Identification of the ex-soldiers willing to speak out was important, he said, “so that Israelis understand that there are people behind these stories, that in a sense we’re all involved”.

The former soldiers were aware of the potential legal and social consequences of going public, Shaul added. “They understand that they risk being prosecuted for what they’re saying. But they’re doing it because it needs to be done.”

Since Breaking the Silence was launched in 2004, it has met with a hostile response from Israel’s political and military establishment, partly targeting the anonymity of some witnesses. There have been attempts to discredit supporters and block funding, and its leaders have been subject to interrogation. Censure increased after it published testimony by soldiers who took part in the war on Gaza in 2008-09.

Schwarz, 29, who served in the Nahal infantry brigade between 2000 and 2003, told the Guardian that he had gone public with his testimony “because to me it’s important that Israeli society is exposed to the moral price and moral experience that an Israeli soldier goes through in armed service”.

The events he describes are “things that are really little, but they tell you the big picture of the occupation”.

He said his army experience was “like a scar, I carry it with me.
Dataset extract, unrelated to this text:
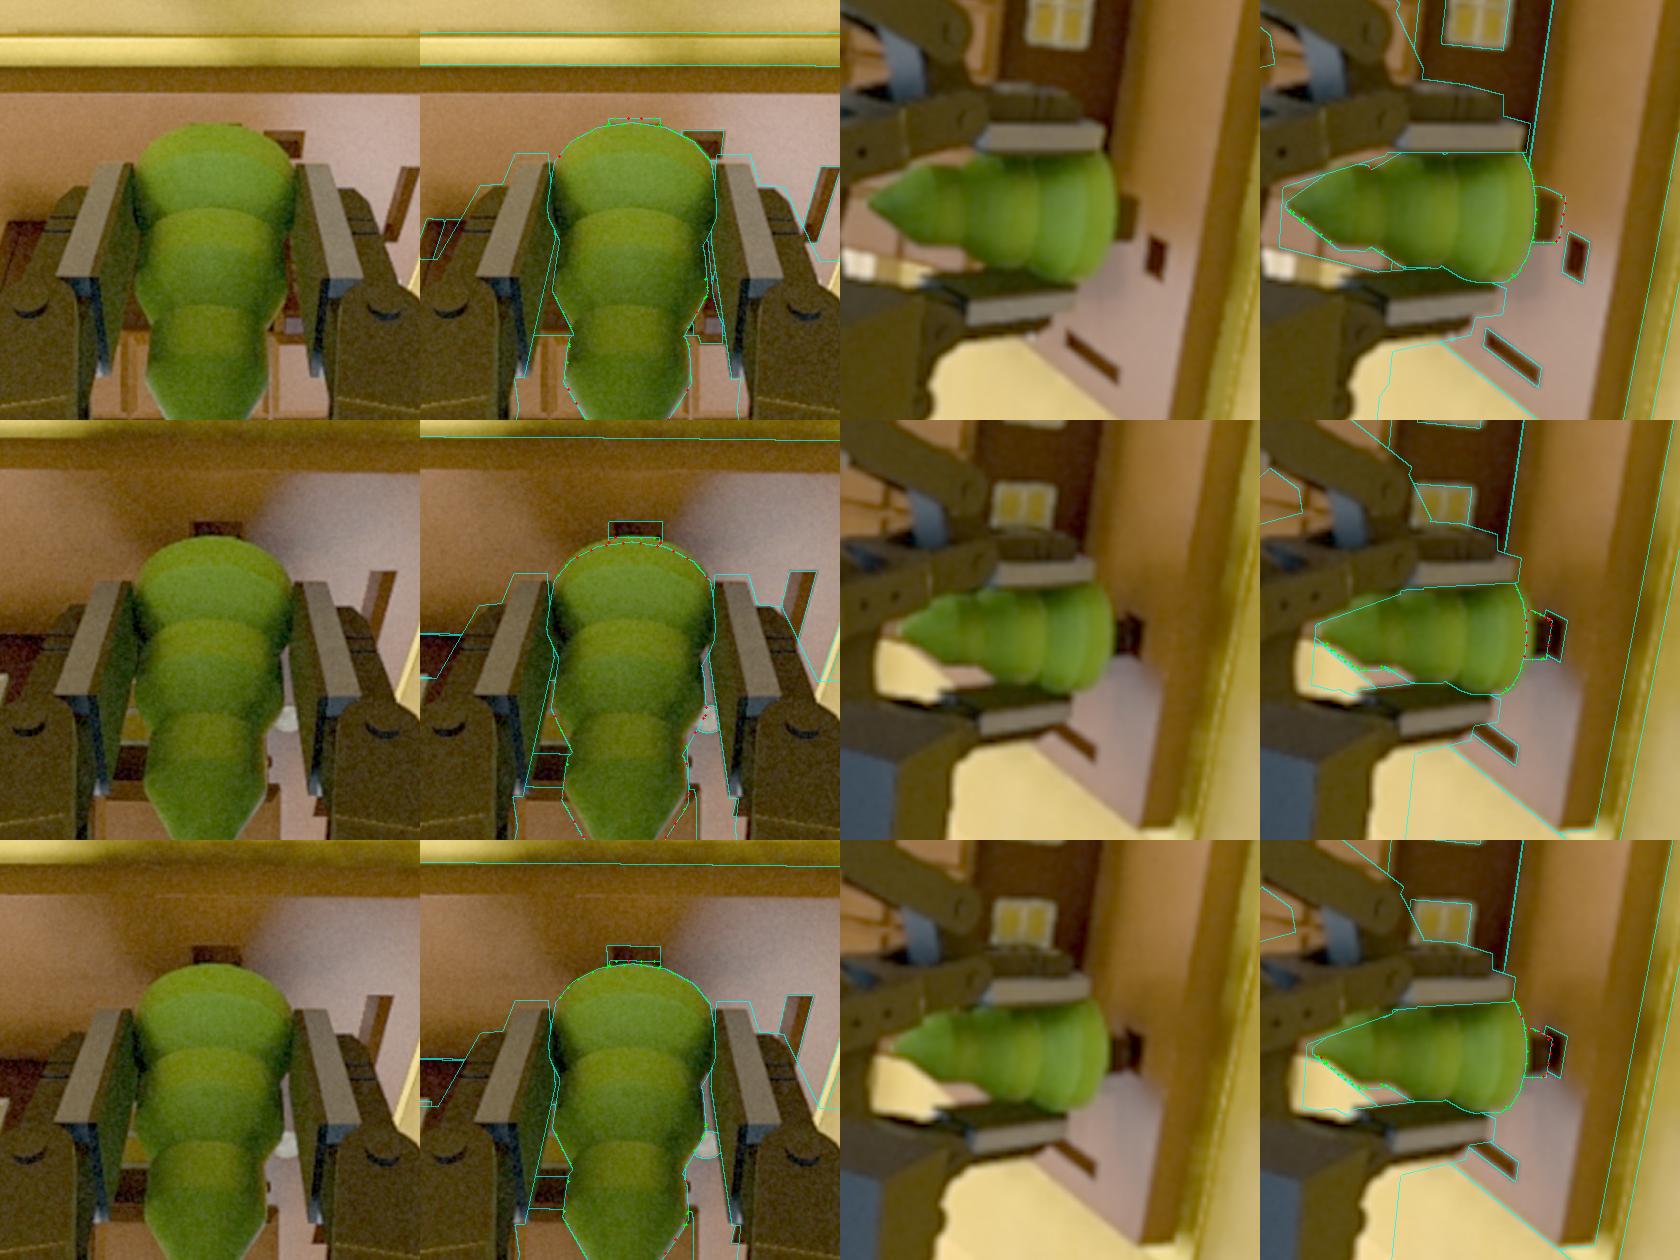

We have to talk about it, to put it out to the world. Only then can a society deal with the moral price.”

The Israeli Defence Forces said: “The allegations made by Breaking the Silence are unfamiliar to us. The organisation has been informed, on numerous occasions, of the option of filing specific complaints including personal testimonies and other evidence through the appropriate channels. This is to ensure that their allegations are subjected to a thorough and proper legal investigation. To date the organisation has refused to provide substantiated allegations, making it impossible to properly examine their claims.”